В окно щелкнуло, у женщин снова перехватило сердце. Они были трусихи и паникерши. Кто-то с улицы кидал камни в их окно. Пра поставила стакан на тумбочку, подошла к окну и чуть приоткрыла его. Дворовые мальчишки. С цветами в петлицах и норвежскими флажками в руках. Ну прямо победители, победители и кавалеры. Вызывают Веру погулять. Но Пра уже подняла руку: тише, Вере нездоровится. К тому же вы целитесь не в то окно. Или вы меня приглашаете?
Мальчишки внизу захохотали и побежали под другие окна, к другим девчонкам. Кое-где между домов на той стороне улицы запалили костры и жгли на них светомаскировку, народ тащил затемняющие шторы отовсюду и кидал в огонь, черный дым вздымался к прохладным небесам, и столбы его торчали, как колья, а запах, смрад, сладковатая вонь мешались с тяжелым ароматом распускавшейся сирени. Асфальт сиял в вечернем солнце, как будто весь город был оттиснут в податливой меди. Вдоль по Киркевейен маршировал отряд юношей в спортивной форме и с ружьями на плече, они распевали песни. Откуда взялись все эти люди? Пра была удивлена. И подумала еще: война молчалива. А мир громогласен.
Она захлопнула окно и вернулась к кровати. – У меня это вторая мировая война. Дай бог, последняя, – вздохнула Пра и трижды постучала по деревянной балясине кровати. Болетта смочила тряпку у Веры на груди и осторожно подняла ночнушку посмотреть, не много ли крови натекло, но бинты были сухие и белые. – Что-то я не пойму, как она так умудрилась удариться, – прошептала Пра. – Упала, наверно, – быстро ответила Болетта. – Да, видно, ты права. Она так упала. – Болетта наклонилась пониже и просипела сдавленным голосом: – Ты думаешь, там был кто-то еще? – Пра долго втягивала в себя аромат из бутылки и глядела вдаль: – Да нет, кто там мог быть. Ты же говоришь, она лежала одна.
Так и разговаривали, тихо и встревоженно, по двадцатому разу перемалывая одно и то же, наша бабушка Болетта и прабабушка Пра, потягивая каждая свою «Малагу», и я убедил себя верить, что им никогда не удалось выветрить дух этого темного, сладкого крепленого вина, так что много лет спустя, когда я мучился кошмарами или притворялся больным и получал позволение поваляться в этой кровати, я всегда делал глубокий-преглубокий вдох, и у меня тут же шла кругом голова, воспоминание о «Малаге» проникало мне в кровь, и мне снились хмельные сны, я обожал эти фантазии, являвшиеся мне в малаговых сновидениях.

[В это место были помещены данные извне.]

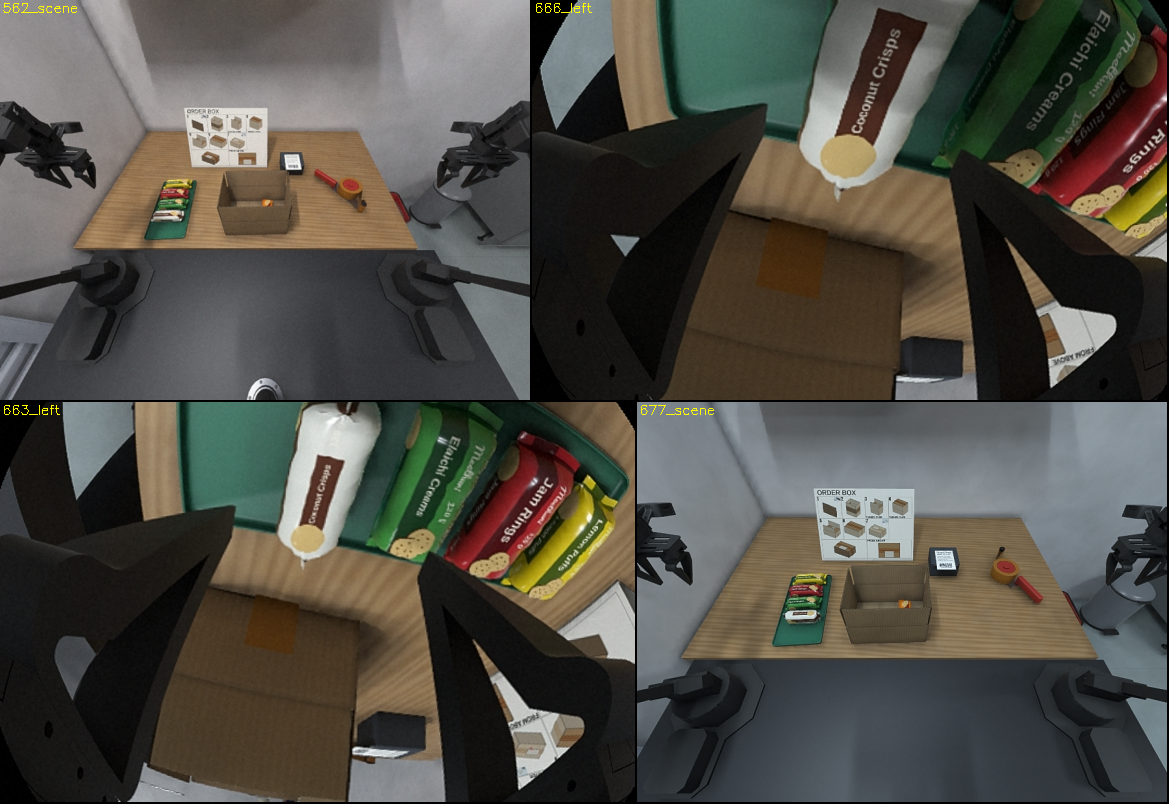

Но пока что в кровати в шелку и уксусе лежала Вера, наша мать, а за окном гремел мир. Иногда я ловлю себя на мысли: а что было бы, расскажи она обо всем, что случилось на чердаке, об изнасиловании? Тогда наша история оказалась бы другой. Или вообще не стала бы нашей историей, а потекла по другим рельсам, о которых нам не суждено было бы узнать. Наша история началась с молчания Веры, как все истории должны начинаться с молчания.
Болетта смочила ей губы водой. – Вера, девочка, – прошептала она, – тебя кто-то обидел? – Но Вера не отвечает, она отворачивается, и Болетта переглядывается с Пра. – Я главное не пойму, почему столько крови. Она никогда так не течет. Тельце-то какое маленькое! – Пра сгорбилась, обхватив двумя руками стакан. – Когда я узнала, что Вильхельм отправляется в Гренландию, я истекала кровью двое суток. – Болетта вздохнула: – Мам, я знаю. – Но старуха вдруг улыбнулась, будто ей напомнили то, о чем она на миг забыла. – Но он пришел ко мне в ночь накануне отъезда и остановил кровь. Он был чудотворец, Болетта.
Вера неспешно повернулась во сне. Они сняли компресс со щеки и увидели, что отек почти спал. Лицо выправилось. Пра бережно расчесала ей волосы деревянным гребнем. – Ты права, – сказала Болетта. – Она просто не выдержала. Слишком много всего случилось. Вот она и сорвалась. – И малышка Рахиль, – прошептала Пра. – Вера так тоскует без нее. – Может, она еще вернется, – быстро откликнулась Болетта. – Не вернется. Не верь в это. И не говори так. Хватит нам кого-то ждать.